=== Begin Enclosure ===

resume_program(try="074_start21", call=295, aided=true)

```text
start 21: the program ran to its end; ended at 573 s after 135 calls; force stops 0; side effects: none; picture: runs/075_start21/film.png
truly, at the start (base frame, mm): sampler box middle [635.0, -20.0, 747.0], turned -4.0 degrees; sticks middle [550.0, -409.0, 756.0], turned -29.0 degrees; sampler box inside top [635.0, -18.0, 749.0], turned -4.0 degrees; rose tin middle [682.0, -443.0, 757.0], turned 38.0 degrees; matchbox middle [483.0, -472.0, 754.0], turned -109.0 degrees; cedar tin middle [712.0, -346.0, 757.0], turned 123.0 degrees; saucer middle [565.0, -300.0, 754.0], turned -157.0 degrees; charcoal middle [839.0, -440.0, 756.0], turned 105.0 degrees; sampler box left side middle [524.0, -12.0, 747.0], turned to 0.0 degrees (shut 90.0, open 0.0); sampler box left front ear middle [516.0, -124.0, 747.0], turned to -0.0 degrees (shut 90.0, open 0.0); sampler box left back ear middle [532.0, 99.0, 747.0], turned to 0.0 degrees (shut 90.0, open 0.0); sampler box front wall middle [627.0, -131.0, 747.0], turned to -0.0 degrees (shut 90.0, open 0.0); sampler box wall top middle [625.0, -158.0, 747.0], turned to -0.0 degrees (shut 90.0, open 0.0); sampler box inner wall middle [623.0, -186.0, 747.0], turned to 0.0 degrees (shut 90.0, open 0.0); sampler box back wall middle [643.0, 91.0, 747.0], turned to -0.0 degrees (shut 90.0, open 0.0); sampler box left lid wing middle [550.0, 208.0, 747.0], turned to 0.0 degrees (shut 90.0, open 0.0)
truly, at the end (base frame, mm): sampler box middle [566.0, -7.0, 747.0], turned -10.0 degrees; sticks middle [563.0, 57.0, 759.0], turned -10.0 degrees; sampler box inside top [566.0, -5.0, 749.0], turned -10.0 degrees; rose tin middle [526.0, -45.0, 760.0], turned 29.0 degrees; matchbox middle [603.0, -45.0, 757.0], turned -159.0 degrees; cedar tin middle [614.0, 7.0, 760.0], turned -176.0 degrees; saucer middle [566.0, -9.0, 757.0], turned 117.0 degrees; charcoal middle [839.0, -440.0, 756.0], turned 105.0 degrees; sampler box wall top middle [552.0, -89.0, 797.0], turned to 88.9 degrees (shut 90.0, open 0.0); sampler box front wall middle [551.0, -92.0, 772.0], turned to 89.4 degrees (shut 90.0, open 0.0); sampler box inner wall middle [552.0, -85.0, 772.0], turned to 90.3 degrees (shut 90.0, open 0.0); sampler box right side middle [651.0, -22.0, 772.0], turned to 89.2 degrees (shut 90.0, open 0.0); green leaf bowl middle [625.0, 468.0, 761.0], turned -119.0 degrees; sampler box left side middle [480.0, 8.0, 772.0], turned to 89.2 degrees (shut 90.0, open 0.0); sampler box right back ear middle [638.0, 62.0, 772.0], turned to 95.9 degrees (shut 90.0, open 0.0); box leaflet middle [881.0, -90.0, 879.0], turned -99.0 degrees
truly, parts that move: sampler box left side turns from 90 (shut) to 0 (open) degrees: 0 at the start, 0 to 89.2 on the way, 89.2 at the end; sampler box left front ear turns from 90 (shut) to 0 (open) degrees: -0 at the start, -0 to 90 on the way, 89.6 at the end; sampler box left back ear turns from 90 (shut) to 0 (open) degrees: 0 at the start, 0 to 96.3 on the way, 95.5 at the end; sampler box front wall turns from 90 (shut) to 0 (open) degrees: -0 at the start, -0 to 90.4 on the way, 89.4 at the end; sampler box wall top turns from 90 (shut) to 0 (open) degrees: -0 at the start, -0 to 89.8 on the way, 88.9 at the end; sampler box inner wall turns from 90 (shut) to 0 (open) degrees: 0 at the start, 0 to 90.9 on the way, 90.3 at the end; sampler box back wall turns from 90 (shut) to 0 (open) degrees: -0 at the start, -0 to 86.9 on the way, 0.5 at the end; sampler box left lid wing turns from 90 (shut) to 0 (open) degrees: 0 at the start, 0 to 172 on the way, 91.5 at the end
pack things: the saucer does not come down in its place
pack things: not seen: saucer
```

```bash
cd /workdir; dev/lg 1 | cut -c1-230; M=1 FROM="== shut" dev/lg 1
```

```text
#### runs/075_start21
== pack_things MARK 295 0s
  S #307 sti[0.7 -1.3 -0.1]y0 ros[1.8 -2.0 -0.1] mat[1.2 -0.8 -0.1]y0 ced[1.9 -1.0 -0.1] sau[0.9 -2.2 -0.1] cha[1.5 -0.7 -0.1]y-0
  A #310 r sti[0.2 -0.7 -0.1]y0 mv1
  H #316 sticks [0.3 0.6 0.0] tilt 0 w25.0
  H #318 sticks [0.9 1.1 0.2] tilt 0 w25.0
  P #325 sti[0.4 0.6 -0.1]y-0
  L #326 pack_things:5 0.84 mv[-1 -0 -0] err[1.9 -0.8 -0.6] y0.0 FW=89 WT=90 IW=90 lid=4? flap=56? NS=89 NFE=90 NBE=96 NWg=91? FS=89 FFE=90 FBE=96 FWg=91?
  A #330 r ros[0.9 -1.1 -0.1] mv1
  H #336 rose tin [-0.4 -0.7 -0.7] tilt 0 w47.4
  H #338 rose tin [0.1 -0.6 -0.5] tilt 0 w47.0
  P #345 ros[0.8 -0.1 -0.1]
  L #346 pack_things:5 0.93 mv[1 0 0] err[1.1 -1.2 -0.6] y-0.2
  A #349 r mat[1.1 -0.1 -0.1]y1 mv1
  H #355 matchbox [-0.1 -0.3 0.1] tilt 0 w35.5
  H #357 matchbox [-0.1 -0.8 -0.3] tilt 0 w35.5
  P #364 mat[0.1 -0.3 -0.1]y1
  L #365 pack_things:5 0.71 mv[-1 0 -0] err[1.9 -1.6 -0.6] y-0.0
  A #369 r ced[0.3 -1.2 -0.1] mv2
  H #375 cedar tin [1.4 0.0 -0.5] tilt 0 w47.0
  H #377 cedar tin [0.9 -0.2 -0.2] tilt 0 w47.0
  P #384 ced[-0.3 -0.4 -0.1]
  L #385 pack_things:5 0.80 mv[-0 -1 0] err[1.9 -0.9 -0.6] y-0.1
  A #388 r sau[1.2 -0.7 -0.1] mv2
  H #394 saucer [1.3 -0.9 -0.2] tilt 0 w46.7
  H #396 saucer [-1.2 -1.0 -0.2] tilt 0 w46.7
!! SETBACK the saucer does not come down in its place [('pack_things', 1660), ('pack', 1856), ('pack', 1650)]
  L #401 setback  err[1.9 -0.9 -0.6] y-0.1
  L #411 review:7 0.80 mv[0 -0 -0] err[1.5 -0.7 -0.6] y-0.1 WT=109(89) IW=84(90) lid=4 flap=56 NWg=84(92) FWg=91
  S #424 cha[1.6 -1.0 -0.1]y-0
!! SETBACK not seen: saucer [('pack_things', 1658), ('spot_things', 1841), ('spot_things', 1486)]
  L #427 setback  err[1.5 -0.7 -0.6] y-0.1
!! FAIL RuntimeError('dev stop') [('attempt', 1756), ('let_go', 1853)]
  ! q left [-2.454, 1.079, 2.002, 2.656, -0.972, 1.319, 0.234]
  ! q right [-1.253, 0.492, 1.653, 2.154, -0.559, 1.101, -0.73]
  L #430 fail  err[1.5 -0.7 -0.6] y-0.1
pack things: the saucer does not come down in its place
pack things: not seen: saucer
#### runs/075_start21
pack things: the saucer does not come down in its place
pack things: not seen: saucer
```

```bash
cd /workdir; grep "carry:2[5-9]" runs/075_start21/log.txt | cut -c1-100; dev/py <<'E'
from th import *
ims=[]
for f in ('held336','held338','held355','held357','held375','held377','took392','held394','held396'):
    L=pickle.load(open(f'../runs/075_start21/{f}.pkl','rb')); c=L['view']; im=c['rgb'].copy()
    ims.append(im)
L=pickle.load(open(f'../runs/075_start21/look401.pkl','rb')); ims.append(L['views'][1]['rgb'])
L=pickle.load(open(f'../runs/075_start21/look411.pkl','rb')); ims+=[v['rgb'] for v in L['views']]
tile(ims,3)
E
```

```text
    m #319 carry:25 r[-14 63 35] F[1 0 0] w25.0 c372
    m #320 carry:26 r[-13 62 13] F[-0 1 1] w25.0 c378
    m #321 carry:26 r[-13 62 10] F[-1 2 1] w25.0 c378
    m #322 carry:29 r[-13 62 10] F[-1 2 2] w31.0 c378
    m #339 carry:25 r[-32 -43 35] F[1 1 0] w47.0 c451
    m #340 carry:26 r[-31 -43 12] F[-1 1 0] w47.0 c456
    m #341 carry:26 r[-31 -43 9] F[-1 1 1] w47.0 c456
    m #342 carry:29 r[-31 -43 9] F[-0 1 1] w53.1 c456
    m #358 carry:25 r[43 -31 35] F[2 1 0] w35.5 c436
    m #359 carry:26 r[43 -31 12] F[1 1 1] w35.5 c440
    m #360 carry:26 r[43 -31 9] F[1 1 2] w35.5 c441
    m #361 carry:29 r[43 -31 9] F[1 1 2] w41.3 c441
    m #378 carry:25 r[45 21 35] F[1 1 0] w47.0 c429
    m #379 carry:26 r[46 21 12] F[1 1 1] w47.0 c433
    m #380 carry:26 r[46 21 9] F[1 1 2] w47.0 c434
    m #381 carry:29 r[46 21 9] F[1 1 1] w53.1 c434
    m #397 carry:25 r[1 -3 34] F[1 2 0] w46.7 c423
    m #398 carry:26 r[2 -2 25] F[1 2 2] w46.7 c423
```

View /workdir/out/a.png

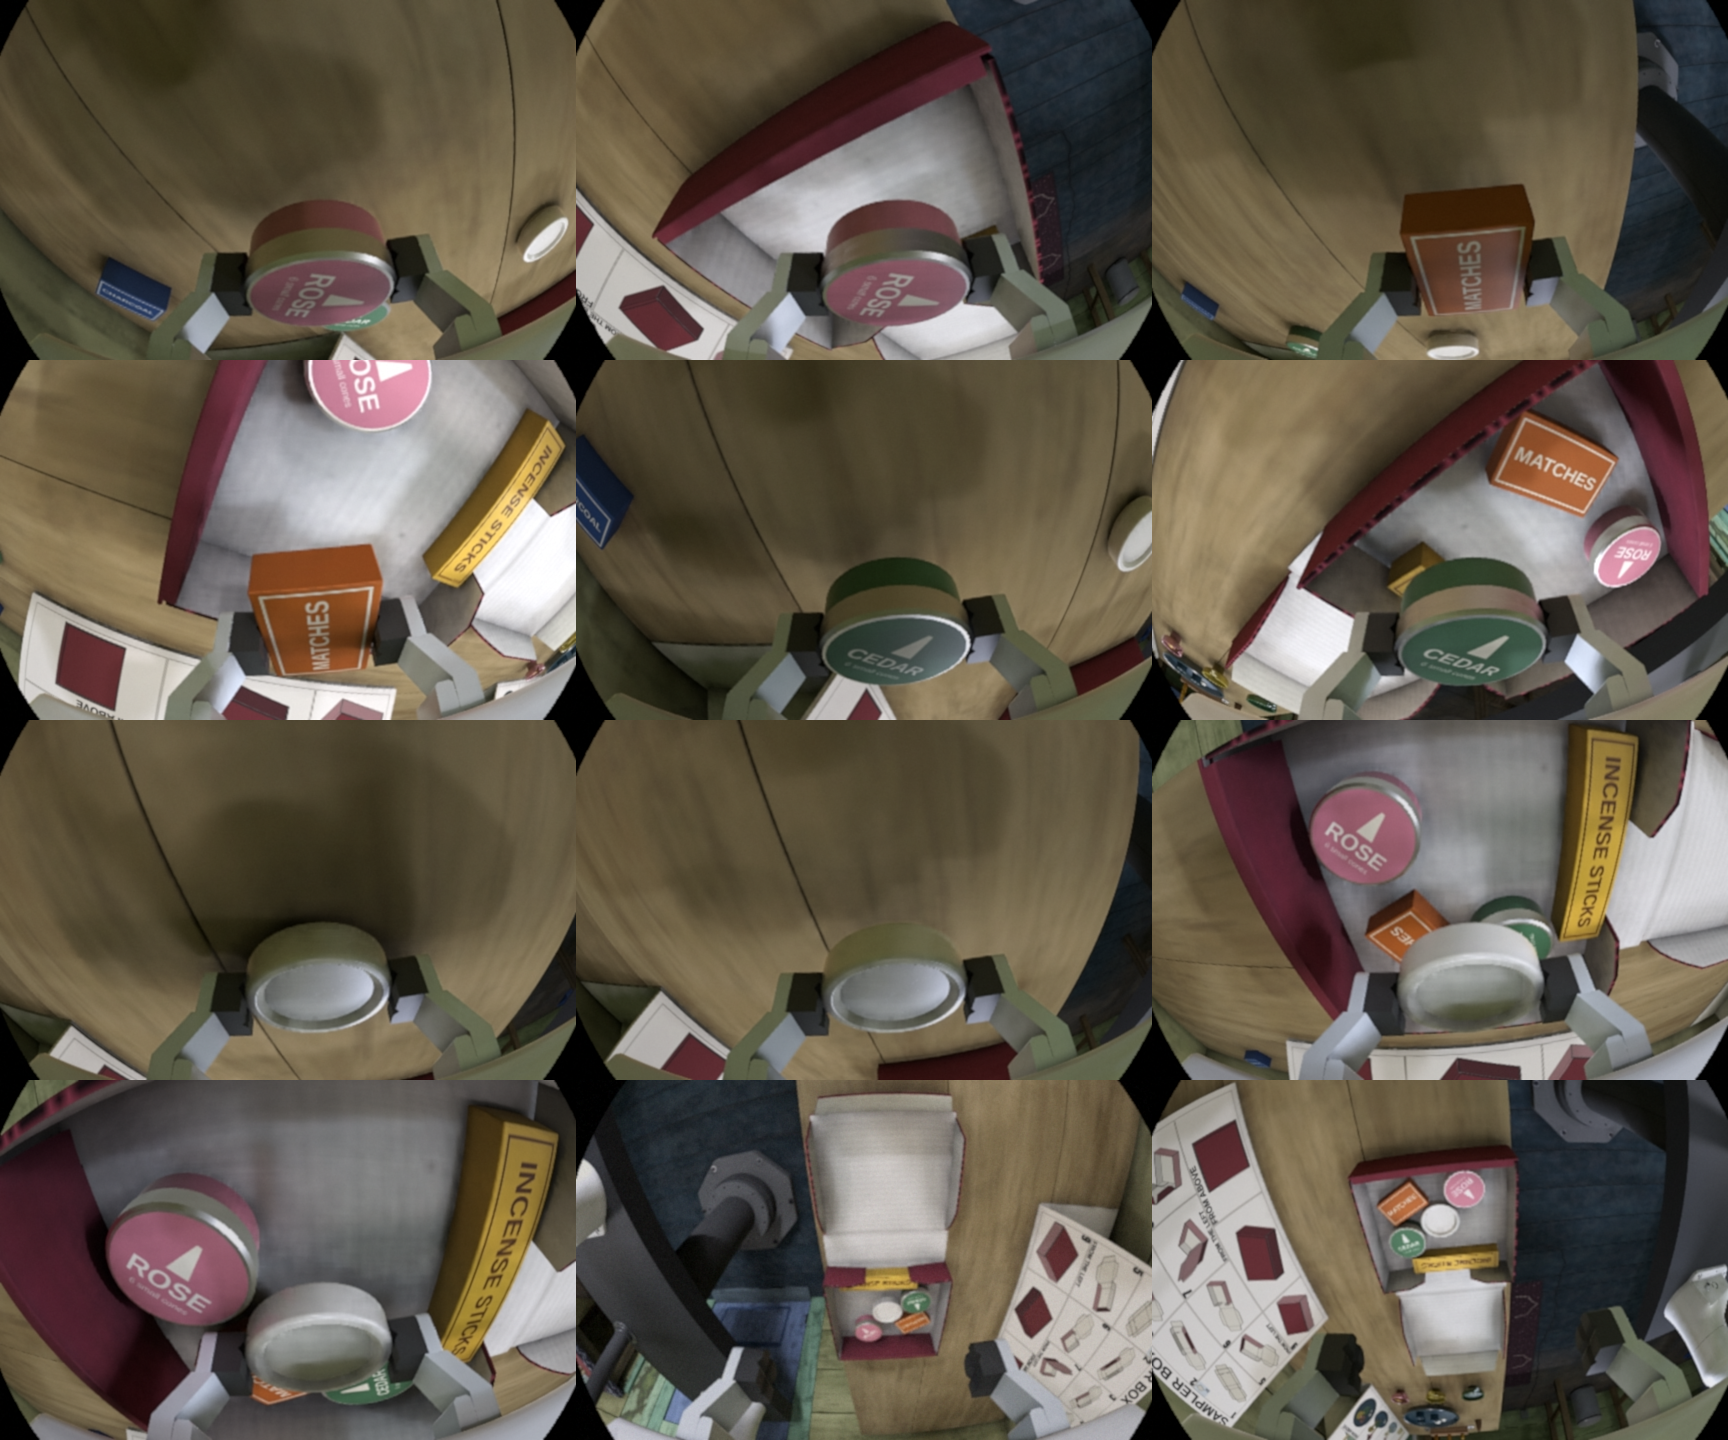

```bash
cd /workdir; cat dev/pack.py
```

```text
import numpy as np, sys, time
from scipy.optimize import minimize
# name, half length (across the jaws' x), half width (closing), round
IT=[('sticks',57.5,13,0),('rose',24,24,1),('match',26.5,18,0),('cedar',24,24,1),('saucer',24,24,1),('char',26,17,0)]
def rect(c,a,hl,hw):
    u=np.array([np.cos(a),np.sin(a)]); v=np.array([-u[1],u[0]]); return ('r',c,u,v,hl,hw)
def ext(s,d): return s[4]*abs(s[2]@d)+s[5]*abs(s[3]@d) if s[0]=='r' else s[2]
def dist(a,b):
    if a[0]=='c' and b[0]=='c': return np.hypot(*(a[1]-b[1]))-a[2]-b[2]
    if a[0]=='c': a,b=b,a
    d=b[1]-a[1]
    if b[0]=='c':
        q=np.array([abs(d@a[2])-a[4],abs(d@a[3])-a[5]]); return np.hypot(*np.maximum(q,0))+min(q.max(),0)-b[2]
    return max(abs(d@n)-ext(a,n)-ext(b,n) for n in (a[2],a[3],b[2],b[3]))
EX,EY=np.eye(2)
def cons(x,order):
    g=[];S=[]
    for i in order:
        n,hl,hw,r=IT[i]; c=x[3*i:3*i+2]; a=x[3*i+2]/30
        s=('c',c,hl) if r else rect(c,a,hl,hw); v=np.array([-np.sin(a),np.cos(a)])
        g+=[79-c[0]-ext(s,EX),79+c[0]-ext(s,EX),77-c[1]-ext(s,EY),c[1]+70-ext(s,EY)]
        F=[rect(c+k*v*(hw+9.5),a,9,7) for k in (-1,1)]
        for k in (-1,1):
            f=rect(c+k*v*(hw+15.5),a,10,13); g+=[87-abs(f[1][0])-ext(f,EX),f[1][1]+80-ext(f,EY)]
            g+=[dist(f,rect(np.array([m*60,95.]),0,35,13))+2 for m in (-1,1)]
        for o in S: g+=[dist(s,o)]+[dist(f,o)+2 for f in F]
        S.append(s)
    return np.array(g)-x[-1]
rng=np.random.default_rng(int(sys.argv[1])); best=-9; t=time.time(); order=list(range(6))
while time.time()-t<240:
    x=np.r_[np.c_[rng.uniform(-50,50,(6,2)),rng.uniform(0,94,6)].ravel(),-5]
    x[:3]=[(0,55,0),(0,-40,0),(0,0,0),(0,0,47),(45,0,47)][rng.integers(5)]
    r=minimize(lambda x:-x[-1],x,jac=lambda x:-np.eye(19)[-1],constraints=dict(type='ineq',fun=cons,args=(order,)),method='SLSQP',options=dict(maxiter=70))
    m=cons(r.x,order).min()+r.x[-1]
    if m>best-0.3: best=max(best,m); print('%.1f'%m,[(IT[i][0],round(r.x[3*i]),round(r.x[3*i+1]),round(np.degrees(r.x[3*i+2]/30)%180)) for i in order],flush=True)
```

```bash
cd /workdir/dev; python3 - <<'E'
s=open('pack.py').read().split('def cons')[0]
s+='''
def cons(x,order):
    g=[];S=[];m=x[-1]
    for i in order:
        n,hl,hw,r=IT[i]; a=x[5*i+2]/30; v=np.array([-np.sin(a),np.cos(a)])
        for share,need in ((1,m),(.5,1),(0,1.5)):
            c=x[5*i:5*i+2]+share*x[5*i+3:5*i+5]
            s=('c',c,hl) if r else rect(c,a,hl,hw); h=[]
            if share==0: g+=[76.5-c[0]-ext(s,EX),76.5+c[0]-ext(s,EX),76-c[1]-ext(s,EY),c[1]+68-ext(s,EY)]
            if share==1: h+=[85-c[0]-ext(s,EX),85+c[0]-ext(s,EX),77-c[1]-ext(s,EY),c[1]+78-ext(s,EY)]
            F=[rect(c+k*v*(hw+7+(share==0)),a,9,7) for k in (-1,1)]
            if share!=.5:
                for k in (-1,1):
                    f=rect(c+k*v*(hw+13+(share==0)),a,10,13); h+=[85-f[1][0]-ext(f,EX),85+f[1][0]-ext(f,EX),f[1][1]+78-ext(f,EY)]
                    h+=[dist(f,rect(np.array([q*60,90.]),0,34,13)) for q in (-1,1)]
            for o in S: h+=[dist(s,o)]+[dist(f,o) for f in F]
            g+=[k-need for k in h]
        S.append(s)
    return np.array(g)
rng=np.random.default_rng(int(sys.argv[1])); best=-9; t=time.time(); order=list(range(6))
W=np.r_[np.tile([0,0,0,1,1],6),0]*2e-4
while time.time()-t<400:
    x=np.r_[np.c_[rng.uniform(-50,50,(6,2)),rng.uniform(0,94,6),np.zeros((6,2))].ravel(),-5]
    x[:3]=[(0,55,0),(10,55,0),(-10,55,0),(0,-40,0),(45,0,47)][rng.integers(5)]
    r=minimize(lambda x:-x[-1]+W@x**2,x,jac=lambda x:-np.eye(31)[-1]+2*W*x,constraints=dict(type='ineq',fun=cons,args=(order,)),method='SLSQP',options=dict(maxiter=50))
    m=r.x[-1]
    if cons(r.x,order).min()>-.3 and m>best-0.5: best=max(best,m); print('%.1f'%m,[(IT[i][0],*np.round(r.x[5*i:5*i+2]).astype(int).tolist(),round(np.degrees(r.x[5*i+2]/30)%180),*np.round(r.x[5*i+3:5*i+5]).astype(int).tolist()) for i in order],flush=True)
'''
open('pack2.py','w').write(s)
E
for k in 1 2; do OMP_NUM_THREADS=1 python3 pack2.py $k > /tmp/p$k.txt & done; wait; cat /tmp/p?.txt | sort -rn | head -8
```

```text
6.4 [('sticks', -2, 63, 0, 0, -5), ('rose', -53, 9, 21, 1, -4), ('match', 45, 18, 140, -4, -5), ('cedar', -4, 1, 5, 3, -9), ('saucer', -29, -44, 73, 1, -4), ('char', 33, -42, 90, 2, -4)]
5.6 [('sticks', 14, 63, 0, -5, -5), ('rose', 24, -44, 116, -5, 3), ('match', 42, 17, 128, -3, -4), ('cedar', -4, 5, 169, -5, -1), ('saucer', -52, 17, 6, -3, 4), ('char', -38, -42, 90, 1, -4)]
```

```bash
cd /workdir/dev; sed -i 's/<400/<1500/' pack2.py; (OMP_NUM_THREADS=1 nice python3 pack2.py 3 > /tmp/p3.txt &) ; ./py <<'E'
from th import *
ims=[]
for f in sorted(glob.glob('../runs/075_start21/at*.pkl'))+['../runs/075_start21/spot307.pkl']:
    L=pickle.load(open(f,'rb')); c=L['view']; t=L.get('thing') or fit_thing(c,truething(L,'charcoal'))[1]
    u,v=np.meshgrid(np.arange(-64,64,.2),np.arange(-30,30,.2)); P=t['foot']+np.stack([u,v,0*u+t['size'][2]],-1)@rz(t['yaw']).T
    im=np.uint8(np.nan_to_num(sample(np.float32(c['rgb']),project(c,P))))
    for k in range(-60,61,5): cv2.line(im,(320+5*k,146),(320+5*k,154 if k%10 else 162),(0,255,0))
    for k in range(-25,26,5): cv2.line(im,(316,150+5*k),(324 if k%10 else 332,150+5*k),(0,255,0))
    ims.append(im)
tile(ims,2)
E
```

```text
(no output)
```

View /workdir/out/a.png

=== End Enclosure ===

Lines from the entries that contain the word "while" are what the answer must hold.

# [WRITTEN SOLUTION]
while time.time()-t<240:
while time.time()-t<400:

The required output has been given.